Many Kenyan reproductive health programs rely heavily on U.S. government grants and took significant financial hits when the Trump administration reinstated and expanded the “global gag rule” in 2017. These organizations fear that more antiabortion policies and funding cuts could be on the horizon.
Advocates also worry that the ruling will embolden international antiabortion groups that have a long history of meddling in African politics.
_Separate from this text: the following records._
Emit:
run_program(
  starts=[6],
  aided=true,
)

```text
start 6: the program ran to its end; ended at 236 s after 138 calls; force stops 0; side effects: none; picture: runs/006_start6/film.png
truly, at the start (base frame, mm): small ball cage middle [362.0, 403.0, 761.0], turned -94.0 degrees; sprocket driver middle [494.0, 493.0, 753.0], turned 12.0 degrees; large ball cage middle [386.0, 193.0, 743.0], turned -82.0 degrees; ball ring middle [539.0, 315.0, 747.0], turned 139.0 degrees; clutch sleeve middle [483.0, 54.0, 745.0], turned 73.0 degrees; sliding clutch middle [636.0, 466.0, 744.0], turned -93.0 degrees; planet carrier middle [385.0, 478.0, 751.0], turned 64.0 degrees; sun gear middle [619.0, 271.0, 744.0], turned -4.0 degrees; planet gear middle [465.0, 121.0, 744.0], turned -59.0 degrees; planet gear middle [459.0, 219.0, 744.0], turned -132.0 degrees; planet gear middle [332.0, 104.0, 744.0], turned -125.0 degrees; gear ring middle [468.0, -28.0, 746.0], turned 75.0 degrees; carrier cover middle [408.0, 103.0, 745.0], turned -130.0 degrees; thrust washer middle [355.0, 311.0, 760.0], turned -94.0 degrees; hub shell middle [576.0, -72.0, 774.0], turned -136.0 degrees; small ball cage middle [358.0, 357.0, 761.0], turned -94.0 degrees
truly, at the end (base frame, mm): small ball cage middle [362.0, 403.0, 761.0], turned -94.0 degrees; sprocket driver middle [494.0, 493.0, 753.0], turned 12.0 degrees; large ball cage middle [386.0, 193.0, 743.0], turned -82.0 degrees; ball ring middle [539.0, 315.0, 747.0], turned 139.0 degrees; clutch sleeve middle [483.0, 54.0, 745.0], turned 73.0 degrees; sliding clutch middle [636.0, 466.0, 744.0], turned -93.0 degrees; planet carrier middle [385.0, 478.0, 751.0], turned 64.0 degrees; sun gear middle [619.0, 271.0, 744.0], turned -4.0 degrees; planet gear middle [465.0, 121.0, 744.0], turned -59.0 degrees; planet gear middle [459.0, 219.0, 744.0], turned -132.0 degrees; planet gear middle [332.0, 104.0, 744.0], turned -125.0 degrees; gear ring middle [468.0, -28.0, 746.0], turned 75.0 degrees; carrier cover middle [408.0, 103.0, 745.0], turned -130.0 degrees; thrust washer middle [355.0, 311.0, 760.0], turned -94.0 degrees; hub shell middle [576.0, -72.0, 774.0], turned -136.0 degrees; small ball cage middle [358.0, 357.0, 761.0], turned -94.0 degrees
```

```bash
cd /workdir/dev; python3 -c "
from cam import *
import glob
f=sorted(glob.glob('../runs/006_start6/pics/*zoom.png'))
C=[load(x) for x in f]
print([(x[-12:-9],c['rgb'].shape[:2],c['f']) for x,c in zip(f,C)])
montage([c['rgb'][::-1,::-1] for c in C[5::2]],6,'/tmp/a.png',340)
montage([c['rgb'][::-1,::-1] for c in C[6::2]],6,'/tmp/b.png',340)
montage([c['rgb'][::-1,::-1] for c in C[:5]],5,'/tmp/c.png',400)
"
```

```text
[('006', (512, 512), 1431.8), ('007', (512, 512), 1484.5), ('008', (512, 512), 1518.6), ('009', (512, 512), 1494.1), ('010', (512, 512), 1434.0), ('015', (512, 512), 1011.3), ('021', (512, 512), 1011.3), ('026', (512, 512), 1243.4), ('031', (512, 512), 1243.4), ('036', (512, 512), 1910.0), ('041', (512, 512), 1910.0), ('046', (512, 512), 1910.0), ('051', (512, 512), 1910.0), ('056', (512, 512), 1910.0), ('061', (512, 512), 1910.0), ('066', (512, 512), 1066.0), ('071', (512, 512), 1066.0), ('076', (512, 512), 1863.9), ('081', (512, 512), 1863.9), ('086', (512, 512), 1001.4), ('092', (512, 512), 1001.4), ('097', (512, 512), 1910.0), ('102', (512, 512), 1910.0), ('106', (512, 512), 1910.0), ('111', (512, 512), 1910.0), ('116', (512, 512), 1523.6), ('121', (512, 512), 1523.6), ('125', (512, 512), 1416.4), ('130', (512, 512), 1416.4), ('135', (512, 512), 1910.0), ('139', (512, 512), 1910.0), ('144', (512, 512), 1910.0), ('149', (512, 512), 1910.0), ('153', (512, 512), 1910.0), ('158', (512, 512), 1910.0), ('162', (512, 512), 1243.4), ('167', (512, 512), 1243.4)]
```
Among these groups is CitizenGO, an ultraconservative Spain-based petition mill. It has already launched a successful campaign to temporarily stall the passage of Kenya’s 2019 Reproductive Healthcare Bill, and its Africa campaign manager is part of the group appealing this year’s court decision that declared abortion a constitutional right.
“We’ll start seeing the opposition groups lobbying, poking holes into some of the progressive policies and laws we have in the country,” said Nelly Munyasia, executive director of Reproductive Health Network Kenya, a coalition of health professionals. “And, definitely, they’ll want to cite the Roe v. Wade decision.”
Global data from the United Nations shows that restricting access to abortions doesn’t make them less common, but it does make them more dangerous. Forty-five percent of abortions in the world are unsafe, the U.N. calculated.
“Women who are desperate to get an abortion will get it, by whatever means,” said Akol of Ipas. “Because of the restrictive environment, people go underground and do all sorts of things to get an abortion. They die.”
Saoyo, the Kenyan lawyer, said she and other advocates will keep fighting for abortion rights. “There’s still room to fight back as a movement,” she said. “This is the time for Africa and Latin America to lead the way.”